After months of missteps, mishaps and misfortune, President Biden and his fellow Democrats are finally enjoying a run of good news.
Landmark climate legislation. A popular plan to lower prescription drug prices. Falling gas prices. Mounting legal problems for Biden’s would-be 2024 opponent, Donald Trump. And new polls that show Democratic candidates gaining ground in key races across the country.
But will it be enough to prevent the sort of electoral bloodbath that a president’s party usually suffers in the midterms? Could Democrats actually “win” in 2022?
According to the latest data, the answer is … possibly. And those are better odds than Biden & Co. had any reason to expect even a few weeks ago.
For decades now, the pattern has been clear. There have been 19 midterms since World War II. In 16 of them, the president’s party lost five or more seats in the House — the number that Republicans need to net this year to take control. Historically speaking, that means Democrats have an 84% chance of losing the House in November. Americans almost always vote against the president in midterm elections.
Factor in Biden’s anemic approval rating (the worst of any modern president at this stage of his first term) and astronomical inflation numbers (the highest since the early 1980s), and it looks like a recipe for Democratic disaster.
And yet the polls are starting to show otherwise.
Over the last month, Biden’s average disapproval rating has fallen more than two points, according to polling aggregator FiveThirtyEight; his average approval rating has risen nearly three points.
That’s not earth-shattering — the president’s net approval rating is still negative by more than 16 points — but it’s also not nothing. Any movement toward Biden — from Democrats who no longer dismiss him as ineffectual, or from independents encouraged by improving economic indicators — is notable.
Likewise, there are signs that presidential popularity — which tends to suffer because of ever-increasing partisanship and polarization — may no longer be the predictor of midterm performance it once was.
Take the crucial “generic ballot” question, which asks voters which party they would prefer to control Congress. Since November 2021, Democrats have trailed Republicans on the generic ballot. But they’ve only trailed by 1 or 2 points, on average — not 16.
And even that dynamic appears to be changing. Amid a spate of fresh surveys that put Democrats ahead of Republicans — by 3 points, according to Monmouth University; by 4 points, according to Morning Consult; by 6 points, according to YouGov — the president’s party just took the lead in FiveThirtyEight’s generic-ballot average for the first time in nearly a year.

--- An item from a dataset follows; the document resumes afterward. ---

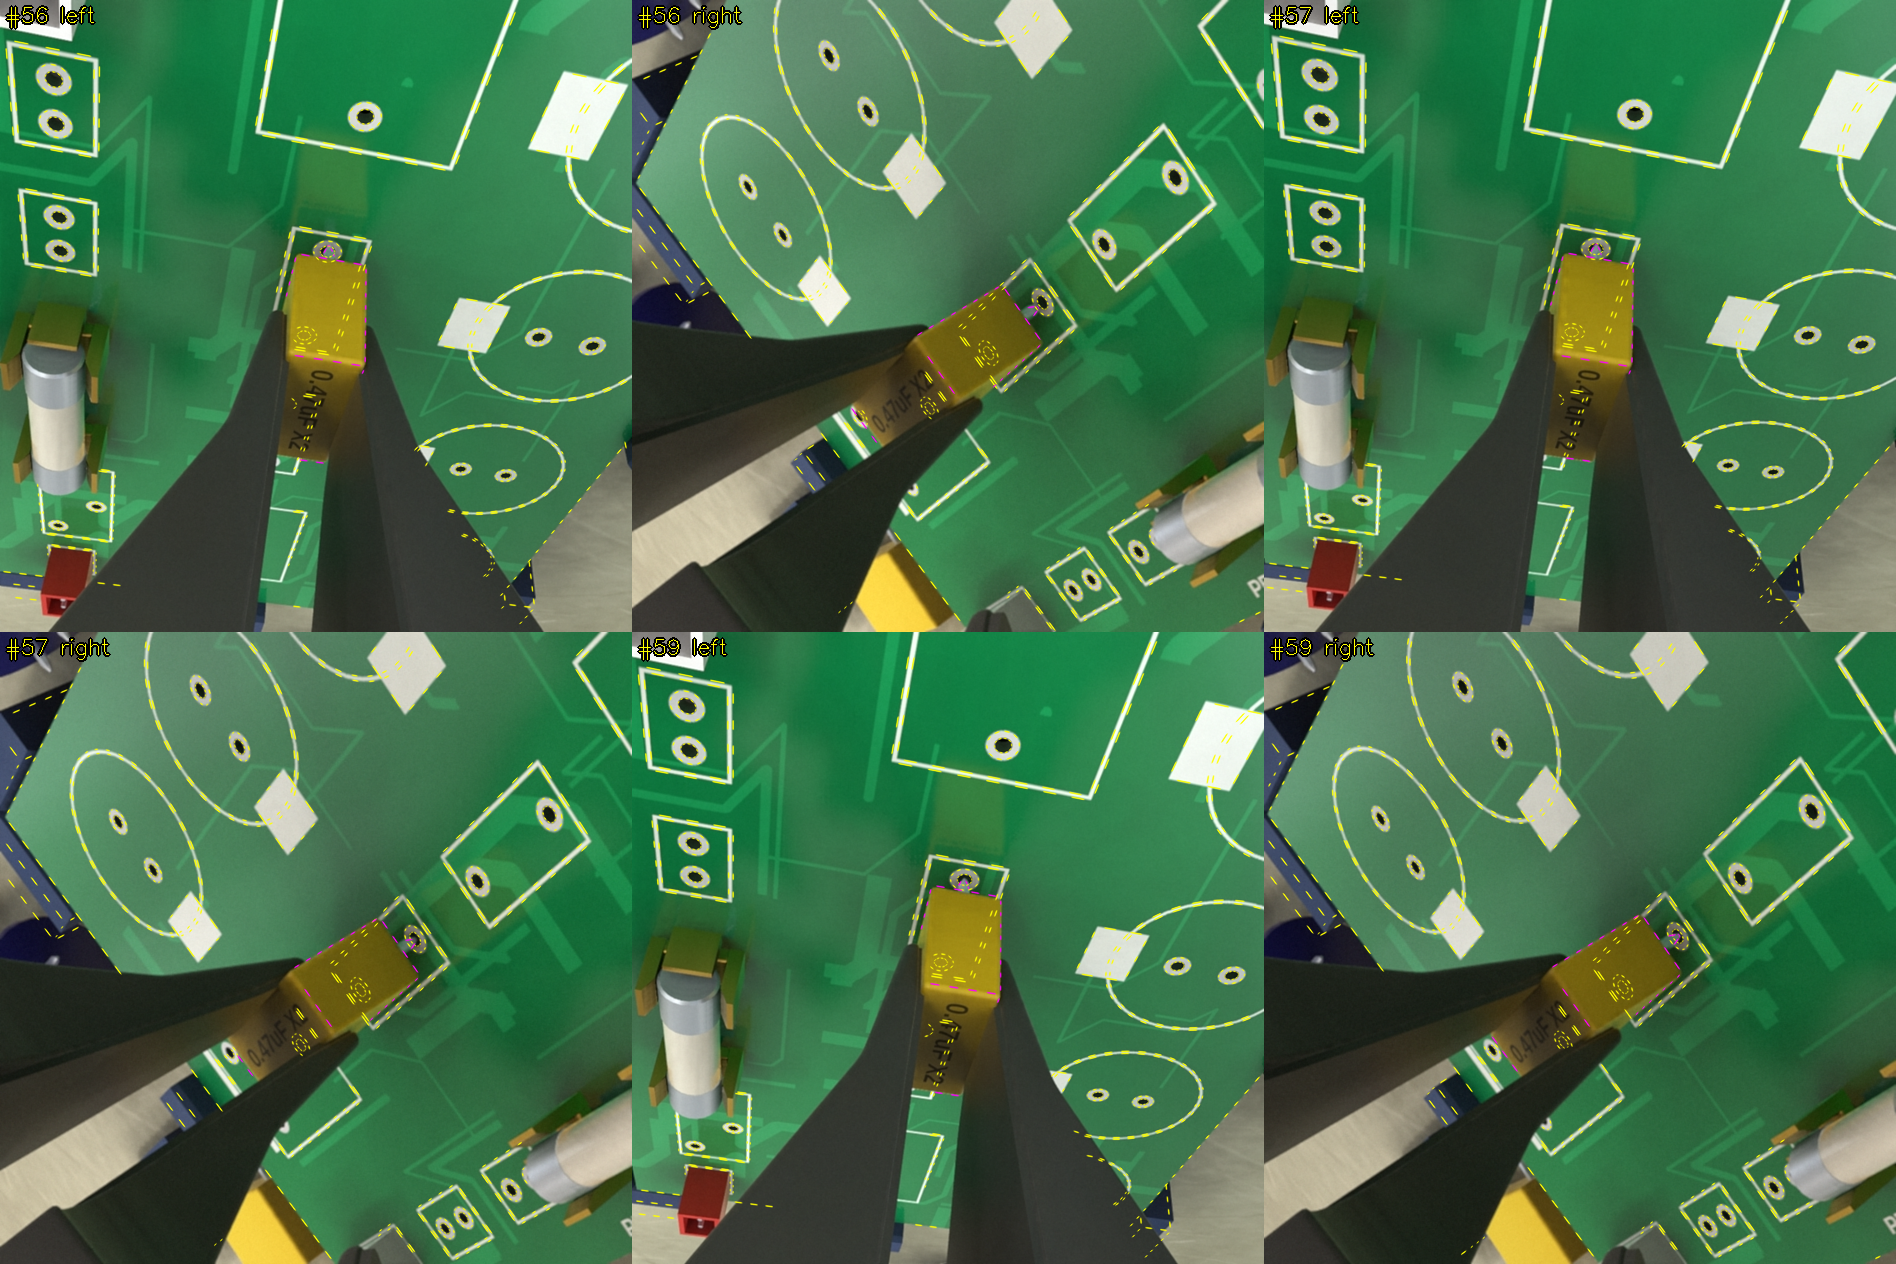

Several caveats apply here. The midterms are still more than two months away. Most voters don’t really tune in until after Labor Day. And the pro-Republican impact of gerrymandering — redrawing congressional districts to favor one party over the other — means that Democrats typically have to win the national popular vote by at least a few percentage points just to avoid losing seats in the House.
To reach that threshold, Democrats still have a long way to go; they currently lead Republicans by half a point, on average. Generic-ballot polls usually underestimate GOP support as well. So unless the gap widens significantly, Republicans still stand a good chance — a 77% chance, according to the FiveThirtyEight forecasting model — of flipping the closely divided House.
Still, GOP odds have fallen by 10 points over the last month. Time will tell if they keep falling.